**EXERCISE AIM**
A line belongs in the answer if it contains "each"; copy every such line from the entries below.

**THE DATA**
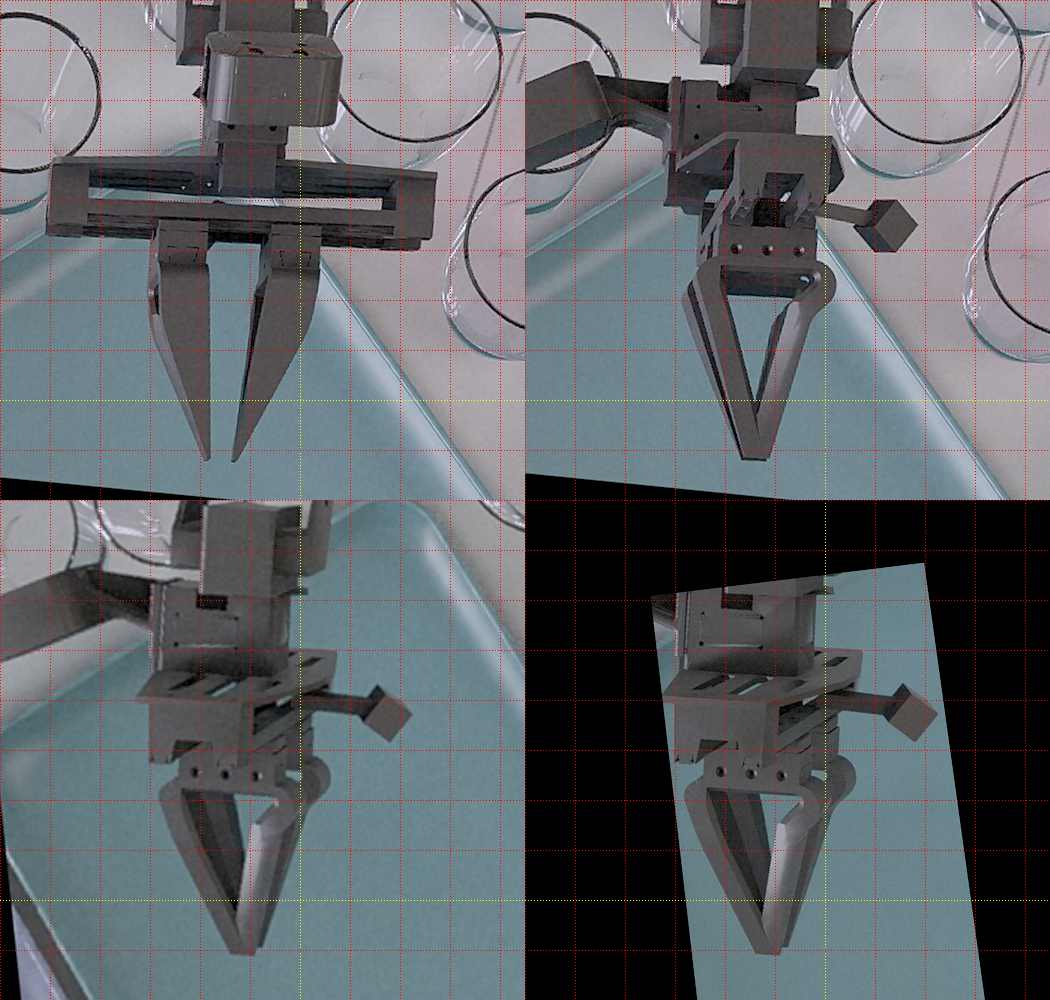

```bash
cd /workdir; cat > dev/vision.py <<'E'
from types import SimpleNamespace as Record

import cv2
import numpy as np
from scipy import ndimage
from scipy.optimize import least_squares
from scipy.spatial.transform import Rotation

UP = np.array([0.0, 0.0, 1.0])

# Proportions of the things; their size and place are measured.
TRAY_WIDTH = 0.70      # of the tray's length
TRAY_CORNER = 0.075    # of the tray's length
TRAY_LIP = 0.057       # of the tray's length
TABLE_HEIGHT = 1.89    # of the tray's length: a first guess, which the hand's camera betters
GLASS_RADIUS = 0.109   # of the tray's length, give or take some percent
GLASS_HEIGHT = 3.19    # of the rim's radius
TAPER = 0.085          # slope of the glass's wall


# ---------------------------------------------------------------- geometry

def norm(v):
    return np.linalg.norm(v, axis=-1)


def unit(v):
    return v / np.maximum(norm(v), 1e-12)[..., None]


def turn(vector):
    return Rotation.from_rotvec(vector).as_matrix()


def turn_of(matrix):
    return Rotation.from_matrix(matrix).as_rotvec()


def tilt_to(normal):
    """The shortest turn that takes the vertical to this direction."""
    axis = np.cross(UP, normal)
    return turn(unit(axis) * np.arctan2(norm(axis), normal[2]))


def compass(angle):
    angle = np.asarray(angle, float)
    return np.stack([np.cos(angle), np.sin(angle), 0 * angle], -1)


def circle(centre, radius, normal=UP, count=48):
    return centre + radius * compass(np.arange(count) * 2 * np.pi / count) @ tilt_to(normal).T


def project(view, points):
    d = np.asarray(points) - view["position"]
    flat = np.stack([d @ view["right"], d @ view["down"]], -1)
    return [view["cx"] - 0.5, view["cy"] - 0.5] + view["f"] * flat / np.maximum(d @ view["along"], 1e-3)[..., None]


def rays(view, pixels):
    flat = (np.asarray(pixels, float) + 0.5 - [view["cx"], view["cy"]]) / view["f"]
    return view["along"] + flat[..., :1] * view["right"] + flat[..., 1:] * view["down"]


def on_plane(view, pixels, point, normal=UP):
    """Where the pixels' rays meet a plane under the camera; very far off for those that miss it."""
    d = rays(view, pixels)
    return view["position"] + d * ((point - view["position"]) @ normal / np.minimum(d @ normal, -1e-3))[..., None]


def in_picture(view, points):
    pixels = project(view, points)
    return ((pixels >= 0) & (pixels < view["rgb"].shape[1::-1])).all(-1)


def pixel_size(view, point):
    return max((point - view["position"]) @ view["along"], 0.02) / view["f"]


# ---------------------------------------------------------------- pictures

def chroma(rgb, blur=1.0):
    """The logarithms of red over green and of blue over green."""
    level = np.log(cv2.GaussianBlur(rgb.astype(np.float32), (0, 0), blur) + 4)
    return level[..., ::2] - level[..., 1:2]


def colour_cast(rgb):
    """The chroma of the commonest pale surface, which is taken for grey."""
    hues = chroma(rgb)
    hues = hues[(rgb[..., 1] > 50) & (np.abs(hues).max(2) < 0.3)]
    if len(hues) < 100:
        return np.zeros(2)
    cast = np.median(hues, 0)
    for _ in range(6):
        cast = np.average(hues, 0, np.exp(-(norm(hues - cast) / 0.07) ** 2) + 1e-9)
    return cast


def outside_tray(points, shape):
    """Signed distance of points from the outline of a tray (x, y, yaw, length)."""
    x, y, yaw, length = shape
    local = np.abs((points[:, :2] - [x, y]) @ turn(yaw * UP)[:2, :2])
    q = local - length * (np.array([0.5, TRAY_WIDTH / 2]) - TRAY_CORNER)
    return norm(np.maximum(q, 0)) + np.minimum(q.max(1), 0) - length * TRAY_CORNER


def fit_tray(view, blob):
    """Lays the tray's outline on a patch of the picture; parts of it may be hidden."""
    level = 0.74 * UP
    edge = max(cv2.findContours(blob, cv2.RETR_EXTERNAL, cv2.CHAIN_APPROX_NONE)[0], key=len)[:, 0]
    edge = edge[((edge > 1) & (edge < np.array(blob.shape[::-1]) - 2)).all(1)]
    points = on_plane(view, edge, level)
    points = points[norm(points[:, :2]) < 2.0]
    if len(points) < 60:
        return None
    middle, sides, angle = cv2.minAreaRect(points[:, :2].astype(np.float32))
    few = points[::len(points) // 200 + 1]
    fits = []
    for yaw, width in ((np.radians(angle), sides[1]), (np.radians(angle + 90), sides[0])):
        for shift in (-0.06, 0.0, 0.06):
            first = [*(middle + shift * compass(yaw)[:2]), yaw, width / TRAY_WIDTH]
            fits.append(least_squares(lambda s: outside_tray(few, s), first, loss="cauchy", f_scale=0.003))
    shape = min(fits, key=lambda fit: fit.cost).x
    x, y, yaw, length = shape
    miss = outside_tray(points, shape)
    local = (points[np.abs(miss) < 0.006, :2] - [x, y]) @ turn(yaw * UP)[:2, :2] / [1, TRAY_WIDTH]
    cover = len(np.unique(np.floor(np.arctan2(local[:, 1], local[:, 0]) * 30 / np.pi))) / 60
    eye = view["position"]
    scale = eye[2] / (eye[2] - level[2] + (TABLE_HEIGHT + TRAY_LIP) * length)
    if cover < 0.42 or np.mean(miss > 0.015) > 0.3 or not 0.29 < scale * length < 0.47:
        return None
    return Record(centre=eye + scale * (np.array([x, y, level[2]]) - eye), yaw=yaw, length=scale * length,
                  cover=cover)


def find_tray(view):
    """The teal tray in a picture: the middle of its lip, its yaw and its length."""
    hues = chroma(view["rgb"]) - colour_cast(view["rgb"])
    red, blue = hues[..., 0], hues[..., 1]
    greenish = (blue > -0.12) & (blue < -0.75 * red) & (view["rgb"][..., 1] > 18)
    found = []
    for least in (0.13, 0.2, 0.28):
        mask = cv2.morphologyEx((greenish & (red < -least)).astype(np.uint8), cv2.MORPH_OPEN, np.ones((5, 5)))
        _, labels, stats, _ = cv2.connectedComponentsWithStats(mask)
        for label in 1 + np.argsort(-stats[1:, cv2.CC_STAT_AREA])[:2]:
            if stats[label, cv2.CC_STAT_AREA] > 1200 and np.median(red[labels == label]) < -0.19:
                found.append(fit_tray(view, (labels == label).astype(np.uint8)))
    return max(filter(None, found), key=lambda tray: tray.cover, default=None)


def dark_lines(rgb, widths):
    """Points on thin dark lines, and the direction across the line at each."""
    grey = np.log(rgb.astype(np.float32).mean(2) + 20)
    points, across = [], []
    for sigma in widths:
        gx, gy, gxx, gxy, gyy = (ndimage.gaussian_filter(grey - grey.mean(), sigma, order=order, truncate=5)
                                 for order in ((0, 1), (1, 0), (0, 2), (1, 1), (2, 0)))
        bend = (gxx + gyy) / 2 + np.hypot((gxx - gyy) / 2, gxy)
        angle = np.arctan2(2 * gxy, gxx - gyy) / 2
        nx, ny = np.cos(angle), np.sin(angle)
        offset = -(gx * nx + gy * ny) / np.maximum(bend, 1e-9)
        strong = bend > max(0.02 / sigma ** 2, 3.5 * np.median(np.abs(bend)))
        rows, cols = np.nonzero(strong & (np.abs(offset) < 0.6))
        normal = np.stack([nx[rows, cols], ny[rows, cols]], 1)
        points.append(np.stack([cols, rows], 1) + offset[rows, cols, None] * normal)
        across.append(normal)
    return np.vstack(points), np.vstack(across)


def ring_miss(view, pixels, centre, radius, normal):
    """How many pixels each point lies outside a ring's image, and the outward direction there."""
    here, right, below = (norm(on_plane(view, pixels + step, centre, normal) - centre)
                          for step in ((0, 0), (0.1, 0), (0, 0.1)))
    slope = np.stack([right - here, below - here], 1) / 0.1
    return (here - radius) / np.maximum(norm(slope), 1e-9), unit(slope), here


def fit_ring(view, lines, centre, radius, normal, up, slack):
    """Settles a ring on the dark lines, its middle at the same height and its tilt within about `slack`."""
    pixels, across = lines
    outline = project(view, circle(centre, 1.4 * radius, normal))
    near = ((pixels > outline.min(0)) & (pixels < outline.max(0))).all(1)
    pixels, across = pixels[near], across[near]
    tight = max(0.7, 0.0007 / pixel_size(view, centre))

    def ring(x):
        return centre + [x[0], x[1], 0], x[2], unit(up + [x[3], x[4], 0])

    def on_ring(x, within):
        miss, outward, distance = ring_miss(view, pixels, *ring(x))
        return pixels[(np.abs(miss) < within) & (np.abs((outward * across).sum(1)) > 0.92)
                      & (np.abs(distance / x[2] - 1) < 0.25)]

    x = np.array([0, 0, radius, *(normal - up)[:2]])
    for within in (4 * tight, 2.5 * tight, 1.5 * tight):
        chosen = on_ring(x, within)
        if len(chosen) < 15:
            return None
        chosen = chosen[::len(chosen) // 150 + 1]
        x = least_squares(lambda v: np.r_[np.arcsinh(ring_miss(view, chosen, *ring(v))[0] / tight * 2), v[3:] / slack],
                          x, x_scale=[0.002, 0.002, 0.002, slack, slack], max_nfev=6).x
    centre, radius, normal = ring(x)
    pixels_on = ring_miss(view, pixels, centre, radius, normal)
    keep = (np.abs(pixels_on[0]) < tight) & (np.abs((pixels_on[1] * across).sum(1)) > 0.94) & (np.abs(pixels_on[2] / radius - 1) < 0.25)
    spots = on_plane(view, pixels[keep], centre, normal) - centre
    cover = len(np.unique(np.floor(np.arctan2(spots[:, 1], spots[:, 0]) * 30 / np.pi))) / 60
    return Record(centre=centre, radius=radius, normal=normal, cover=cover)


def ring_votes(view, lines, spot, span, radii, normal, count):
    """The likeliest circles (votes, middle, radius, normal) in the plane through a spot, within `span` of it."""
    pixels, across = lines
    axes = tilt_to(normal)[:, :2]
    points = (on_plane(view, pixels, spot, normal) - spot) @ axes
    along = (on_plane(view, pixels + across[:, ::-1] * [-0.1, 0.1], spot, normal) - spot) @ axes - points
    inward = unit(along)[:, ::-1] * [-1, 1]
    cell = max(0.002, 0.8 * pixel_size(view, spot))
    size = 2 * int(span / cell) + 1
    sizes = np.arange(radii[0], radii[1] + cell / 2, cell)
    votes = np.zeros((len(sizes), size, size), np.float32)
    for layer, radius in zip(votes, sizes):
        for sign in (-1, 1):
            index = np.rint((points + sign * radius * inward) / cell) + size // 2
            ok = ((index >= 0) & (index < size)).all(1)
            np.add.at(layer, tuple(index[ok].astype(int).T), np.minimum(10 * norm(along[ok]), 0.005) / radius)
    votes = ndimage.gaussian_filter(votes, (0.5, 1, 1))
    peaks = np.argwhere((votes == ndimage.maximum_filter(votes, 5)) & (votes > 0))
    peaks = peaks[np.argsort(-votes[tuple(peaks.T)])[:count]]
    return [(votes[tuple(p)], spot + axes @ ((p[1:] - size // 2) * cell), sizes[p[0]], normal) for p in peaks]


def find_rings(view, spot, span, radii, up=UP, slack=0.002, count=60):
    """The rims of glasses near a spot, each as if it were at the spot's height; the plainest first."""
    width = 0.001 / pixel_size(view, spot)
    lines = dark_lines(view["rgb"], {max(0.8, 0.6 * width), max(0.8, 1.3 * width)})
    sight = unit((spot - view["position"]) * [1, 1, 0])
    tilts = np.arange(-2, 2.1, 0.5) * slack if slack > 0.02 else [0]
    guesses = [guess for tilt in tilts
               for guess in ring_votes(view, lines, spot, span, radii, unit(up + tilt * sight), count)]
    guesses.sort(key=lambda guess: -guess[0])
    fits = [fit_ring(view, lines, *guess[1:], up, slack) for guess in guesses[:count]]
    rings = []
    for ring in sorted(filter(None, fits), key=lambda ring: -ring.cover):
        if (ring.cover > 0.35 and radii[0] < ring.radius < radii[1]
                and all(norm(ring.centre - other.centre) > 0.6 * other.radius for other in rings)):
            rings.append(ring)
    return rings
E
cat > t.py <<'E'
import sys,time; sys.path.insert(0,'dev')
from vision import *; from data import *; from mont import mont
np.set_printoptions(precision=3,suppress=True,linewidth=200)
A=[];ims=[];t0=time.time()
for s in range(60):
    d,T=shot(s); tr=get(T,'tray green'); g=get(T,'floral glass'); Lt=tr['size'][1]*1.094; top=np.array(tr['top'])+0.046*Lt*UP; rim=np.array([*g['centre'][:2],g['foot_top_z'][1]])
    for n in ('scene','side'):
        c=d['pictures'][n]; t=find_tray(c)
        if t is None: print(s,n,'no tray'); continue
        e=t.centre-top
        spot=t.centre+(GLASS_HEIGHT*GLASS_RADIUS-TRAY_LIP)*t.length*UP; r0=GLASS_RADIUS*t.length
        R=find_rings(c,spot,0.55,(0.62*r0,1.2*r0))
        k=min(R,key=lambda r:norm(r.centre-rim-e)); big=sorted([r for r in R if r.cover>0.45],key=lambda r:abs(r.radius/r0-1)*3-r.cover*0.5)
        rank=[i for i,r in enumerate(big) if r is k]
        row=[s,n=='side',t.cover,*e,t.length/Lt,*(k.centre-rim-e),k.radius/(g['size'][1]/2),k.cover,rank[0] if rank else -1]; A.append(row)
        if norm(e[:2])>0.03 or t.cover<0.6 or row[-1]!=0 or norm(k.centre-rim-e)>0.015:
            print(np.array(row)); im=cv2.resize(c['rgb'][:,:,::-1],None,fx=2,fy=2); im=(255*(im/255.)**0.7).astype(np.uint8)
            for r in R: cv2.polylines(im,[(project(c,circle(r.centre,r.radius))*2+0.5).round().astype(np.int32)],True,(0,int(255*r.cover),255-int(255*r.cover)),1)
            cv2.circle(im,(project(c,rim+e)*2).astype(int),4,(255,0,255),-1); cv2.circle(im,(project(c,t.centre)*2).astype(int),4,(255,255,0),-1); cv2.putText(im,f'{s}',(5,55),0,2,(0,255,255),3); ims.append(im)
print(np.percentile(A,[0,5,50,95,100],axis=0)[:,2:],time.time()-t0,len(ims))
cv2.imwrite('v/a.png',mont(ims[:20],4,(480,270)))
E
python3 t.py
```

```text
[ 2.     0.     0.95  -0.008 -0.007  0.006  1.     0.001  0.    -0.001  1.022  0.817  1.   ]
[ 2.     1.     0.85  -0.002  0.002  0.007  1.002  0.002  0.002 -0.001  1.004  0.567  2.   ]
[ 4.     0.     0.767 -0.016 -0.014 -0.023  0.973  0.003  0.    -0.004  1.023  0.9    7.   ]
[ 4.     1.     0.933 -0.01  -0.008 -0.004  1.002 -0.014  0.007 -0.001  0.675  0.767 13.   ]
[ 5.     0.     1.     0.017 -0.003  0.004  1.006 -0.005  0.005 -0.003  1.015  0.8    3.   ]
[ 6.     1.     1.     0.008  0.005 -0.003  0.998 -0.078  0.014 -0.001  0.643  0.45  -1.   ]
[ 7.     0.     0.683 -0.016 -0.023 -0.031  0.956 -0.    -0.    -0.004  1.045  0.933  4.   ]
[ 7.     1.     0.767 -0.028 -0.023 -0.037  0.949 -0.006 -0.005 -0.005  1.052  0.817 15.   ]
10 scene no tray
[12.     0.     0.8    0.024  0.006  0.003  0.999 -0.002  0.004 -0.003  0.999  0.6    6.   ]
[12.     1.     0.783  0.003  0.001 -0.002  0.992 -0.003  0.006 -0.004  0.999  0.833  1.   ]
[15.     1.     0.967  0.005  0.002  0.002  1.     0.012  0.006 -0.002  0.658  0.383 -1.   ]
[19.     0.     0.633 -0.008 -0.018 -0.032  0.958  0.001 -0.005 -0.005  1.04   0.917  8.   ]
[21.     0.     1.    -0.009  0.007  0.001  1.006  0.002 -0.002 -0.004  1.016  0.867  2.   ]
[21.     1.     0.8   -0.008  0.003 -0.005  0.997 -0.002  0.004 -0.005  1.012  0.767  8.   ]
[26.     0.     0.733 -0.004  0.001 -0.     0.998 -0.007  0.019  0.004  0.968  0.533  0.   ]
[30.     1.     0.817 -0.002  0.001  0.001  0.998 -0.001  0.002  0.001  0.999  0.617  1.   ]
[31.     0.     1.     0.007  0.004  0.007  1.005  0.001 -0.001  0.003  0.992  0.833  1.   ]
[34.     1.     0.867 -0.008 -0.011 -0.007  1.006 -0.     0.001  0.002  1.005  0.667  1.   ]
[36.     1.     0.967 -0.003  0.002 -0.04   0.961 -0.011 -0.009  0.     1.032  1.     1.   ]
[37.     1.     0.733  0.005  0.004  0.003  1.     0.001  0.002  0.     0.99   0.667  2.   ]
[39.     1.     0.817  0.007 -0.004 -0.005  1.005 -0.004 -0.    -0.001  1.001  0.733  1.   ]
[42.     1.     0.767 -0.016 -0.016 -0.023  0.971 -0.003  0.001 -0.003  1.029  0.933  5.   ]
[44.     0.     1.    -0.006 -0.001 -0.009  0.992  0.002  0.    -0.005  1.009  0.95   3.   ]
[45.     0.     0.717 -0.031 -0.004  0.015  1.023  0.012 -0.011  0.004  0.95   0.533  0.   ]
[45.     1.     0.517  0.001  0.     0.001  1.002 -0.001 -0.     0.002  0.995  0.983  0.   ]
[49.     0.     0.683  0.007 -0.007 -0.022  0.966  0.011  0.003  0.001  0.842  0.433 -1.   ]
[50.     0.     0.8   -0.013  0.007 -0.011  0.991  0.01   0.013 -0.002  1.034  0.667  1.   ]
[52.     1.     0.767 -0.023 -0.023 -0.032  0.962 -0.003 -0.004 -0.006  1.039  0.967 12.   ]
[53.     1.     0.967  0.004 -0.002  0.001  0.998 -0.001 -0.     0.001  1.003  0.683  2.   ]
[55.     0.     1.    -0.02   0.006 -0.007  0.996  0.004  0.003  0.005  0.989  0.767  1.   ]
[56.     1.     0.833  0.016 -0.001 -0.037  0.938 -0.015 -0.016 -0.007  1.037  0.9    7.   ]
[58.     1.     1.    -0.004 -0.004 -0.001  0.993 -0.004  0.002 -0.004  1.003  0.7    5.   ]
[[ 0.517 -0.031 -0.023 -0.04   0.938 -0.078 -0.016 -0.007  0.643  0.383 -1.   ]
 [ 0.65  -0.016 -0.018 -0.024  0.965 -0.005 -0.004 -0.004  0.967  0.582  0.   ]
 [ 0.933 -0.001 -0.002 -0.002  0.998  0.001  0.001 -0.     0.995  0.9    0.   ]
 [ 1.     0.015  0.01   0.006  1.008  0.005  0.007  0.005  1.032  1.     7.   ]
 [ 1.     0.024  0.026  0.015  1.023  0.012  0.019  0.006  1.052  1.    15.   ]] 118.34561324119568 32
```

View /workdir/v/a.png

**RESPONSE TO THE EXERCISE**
    """Points on thin dark lines, and the direction across the line at each."""
    """How many pixels each point lies outside a ring's image, and the outward direction there."""
    """The rims of glasses near a spot, each as if it were at the spot's height; the plainest first."""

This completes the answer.